Pleased to post this review (from the current Christian Science
Monitor) of Jerome Rothenberg and Pierre Joris' book of Pablo Picasso's
writings published by Exact Change. Note that the other translators who
contributed to the book are David Ball, Paul Blackburn, Maunel Brito,
Anselm Hollo, Robert Kelly, Suzanne Jill Levine, Ricardo Nirenberg,
Diane Rothenberg, Cole Swenson, Anne Waldman, Jason Weiss, Mark Weiss,
& Laura Wright.
from the March 18, 2005 edition -
http://www.csmonitor.com/2005/0318/p12s02-alar.html
The poetic side of genius
Pablo Picasso's writing - done in the raw, unpunctuated style of the
Surrealists - receives its first major translation into English in a
new volume of poetry.
By Timothy Cahill | Correspondent of The Christian Science Monitor
ALBANY, N.Y. - Near the end of his life, Pablo Picasso predicted to a
friend he would be remembered as a "Spanish poet who dabbled in
painting, drawing, and sculpture." The most famous artist of the 20th
century was certainly joking. Picasso (1881-1973) knew he would be
forever identified as the figure who rejected Renaissance traditions,
ushering in a complex new relationship of the artist to the visible
world and the audience.
The comment is meaningful, for it provides a glimpse into a
lesser-known side of the protean master. From 1935, when he was 54
years old, until 1959, Picasso devoted himself to a body of writing
that was boldly and consciously poetic.
"I abandon sculpture, engraving and painting," he wrote to Spanish poet
and boyhood friend Jaime Sabartes in 1936, "to dedicate myself entirely
to song." The result was a series of notebooks, sketchbooks, journals,
even napkins filled with prose poems that, like his paintings, are
dense in imagery, relentlessly energetic, and frequently enigmatic.
Now the poems are available in English for the first time with the
publication of a comprehensive volume of Picasso's writings, "The
Burial of the Count of Orgaz & Other Poems." Coeditors Jerome
Rothenberg and Pierre Joris collected the writings from the original
Spanish and French.
Picasso's literary output has been little more than a footnote to
public awareness of his artistic contribution, but "it's the work of an
accomplished poet," says Mr. Rothenberg. "It was not trivial work. It's
part of the history of experimental poetry in the 20th century."
The painter began writing seriously at a time in his life when a
divorce impelled him to take a break from painting. Rothenberg explains
in the book's preface that through 1935 and 1936, Picasso largely
ignored paint and canvas and immersed himself in written expression.

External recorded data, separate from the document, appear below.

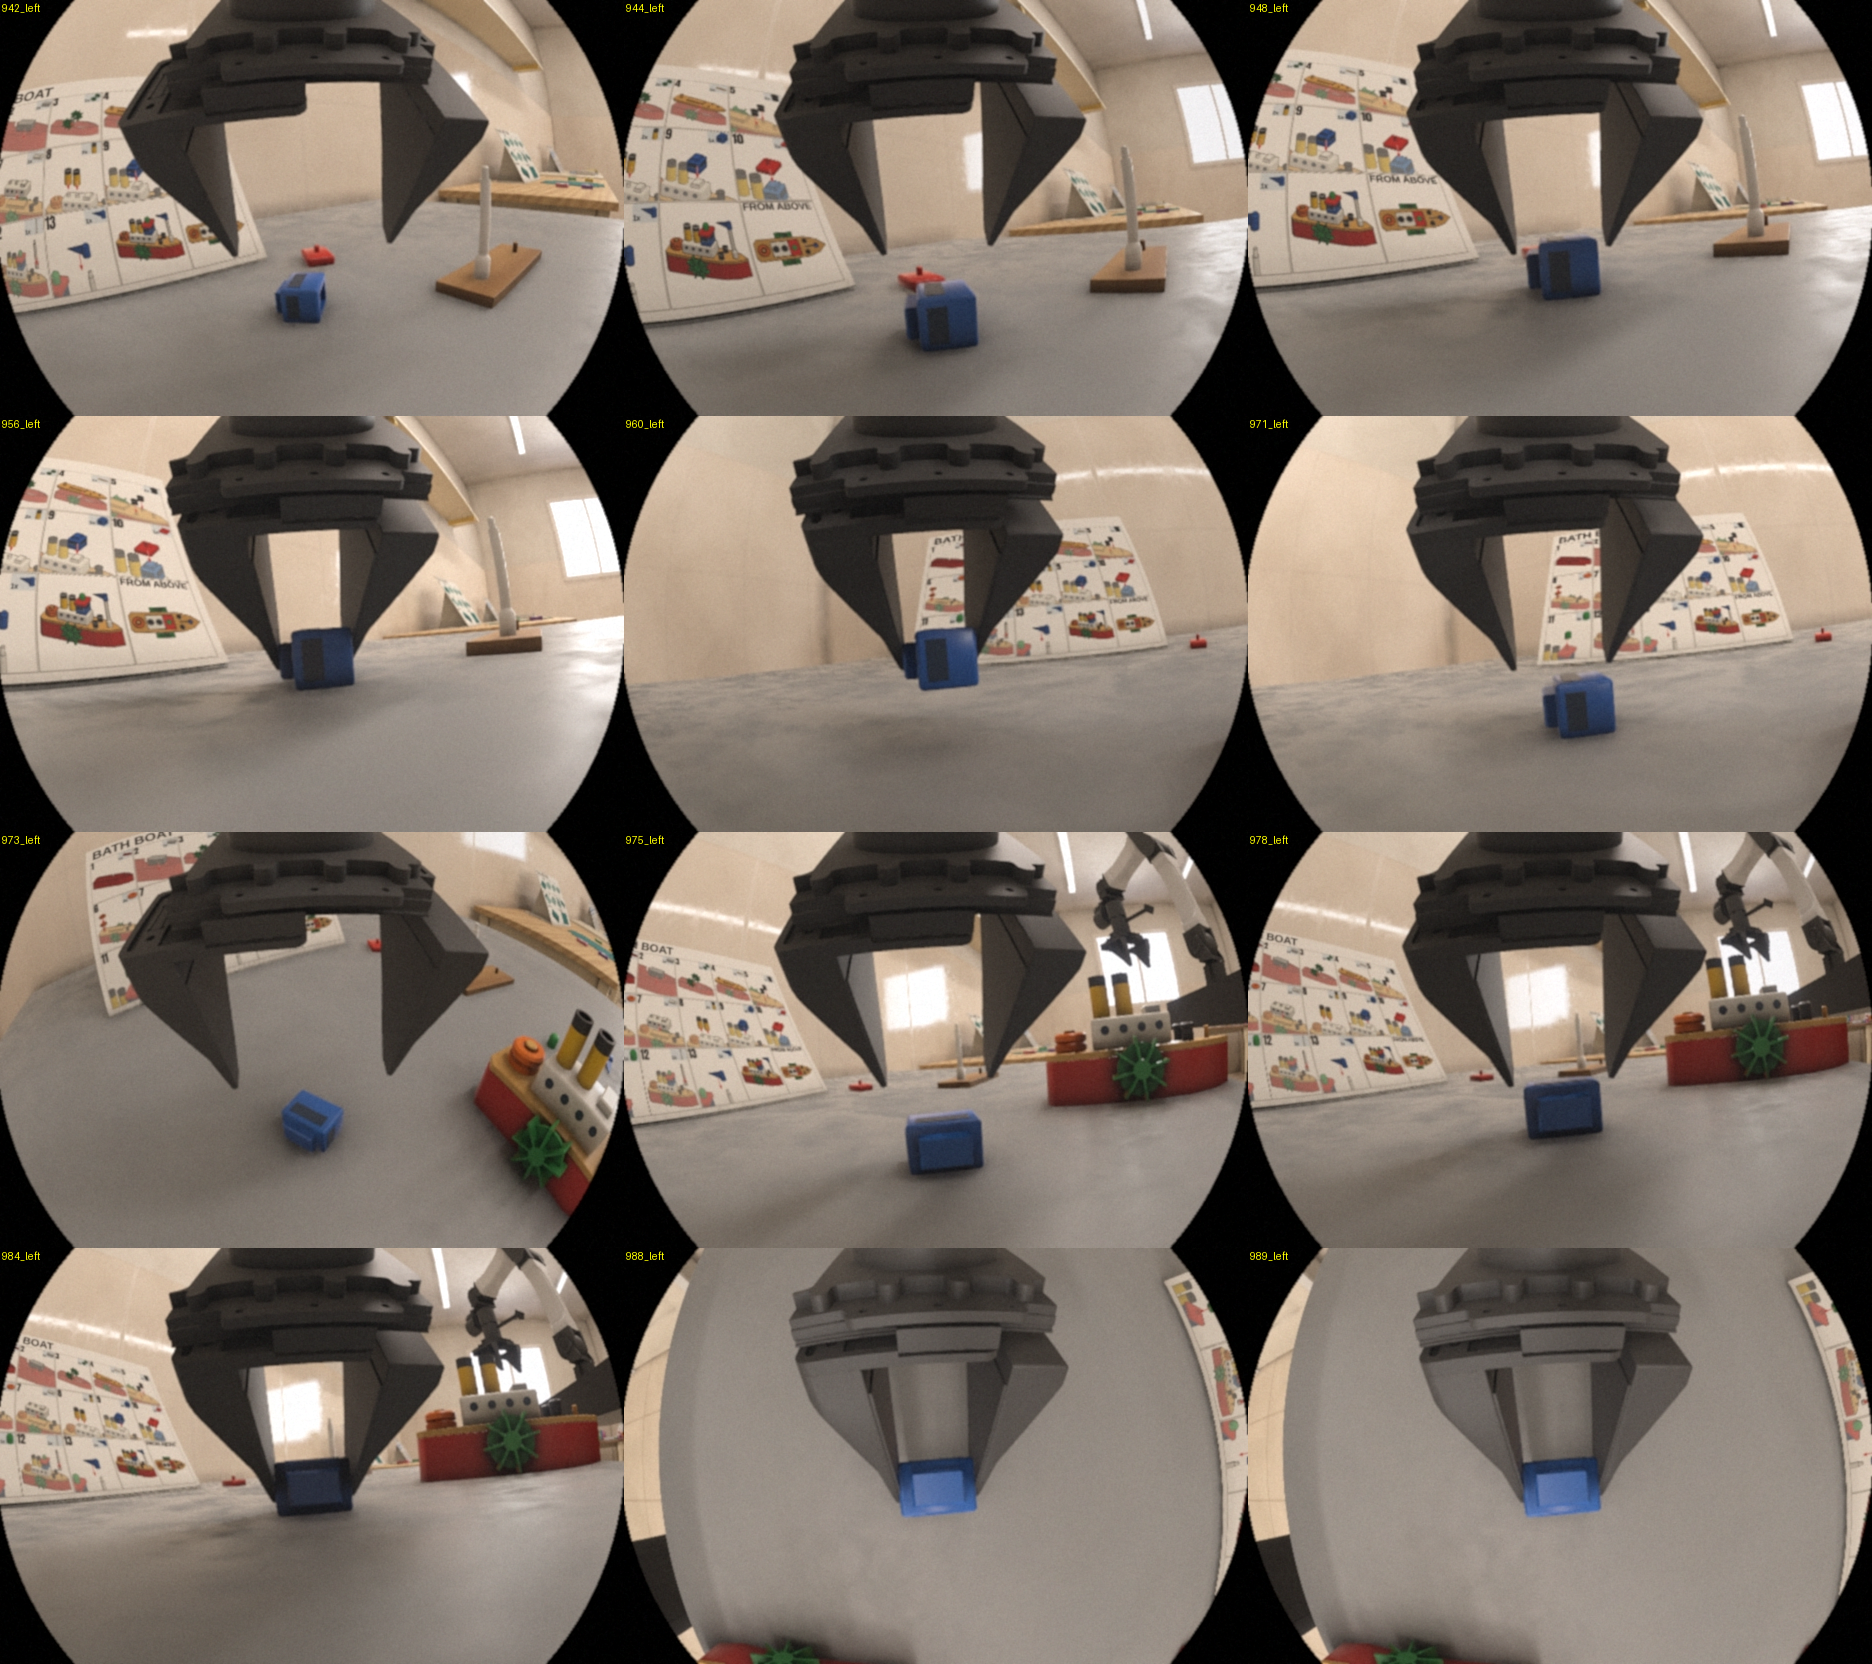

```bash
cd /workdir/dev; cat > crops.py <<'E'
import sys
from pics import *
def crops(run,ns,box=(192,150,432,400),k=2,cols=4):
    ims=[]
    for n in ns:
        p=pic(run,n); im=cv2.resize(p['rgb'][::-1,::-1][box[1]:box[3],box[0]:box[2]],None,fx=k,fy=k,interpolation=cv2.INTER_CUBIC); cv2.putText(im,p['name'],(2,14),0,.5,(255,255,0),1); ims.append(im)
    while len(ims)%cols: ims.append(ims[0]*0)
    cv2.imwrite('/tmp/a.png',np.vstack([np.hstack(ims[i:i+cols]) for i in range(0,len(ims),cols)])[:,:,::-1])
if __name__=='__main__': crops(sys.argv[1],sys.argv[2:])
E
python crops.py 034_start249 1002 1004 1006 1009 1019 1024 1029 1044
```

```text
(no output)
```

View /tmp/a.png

Afterward, over more than two decades, he often returned to writing,
producing three plays in addition to the 300-plus texts in "Burial."
"He didn't feel like painting, but the creative rush was still coming
through, so he wrote,'' says Mr. Joris. "It became one of the ways he
expressed that energy."
The writings are unlikely to remake Picasso's image into that of a
poet, at least in the conventional sense. His poems are not deliberate
constructions of meaning, but rather rippling Surrealist wordplay. They
could just as well be called literary paintings. They unleash a
dazzling, allusive torrent of sensory description and dreamlike action
in such images as "wings of forgotten colors," "the sundrop falling on
the tip of the knife," and "white blue white yellow and rose white of
an apple green." Nearly all the writings were created as prose blocks,
rarely in traditional verse lines, and dated rather than titled.
Picasso wrote in a stream-of-consciousness style, without punctuation
or capitalization, following the counsel of poet André Breton in his
1924 "First Surrealist Manifesto," to "write quickly with no
preconceived subject." The aim, for Breton and Picasso, was to bypass
literal meaning and sweep the unconscious for unexpected riches of
expression. A Picasso entry dated May 4, 1935, begins, "All the
shredded shadows peel off the bodies with haste of the start of a
journey and faithful to their appointment with light...."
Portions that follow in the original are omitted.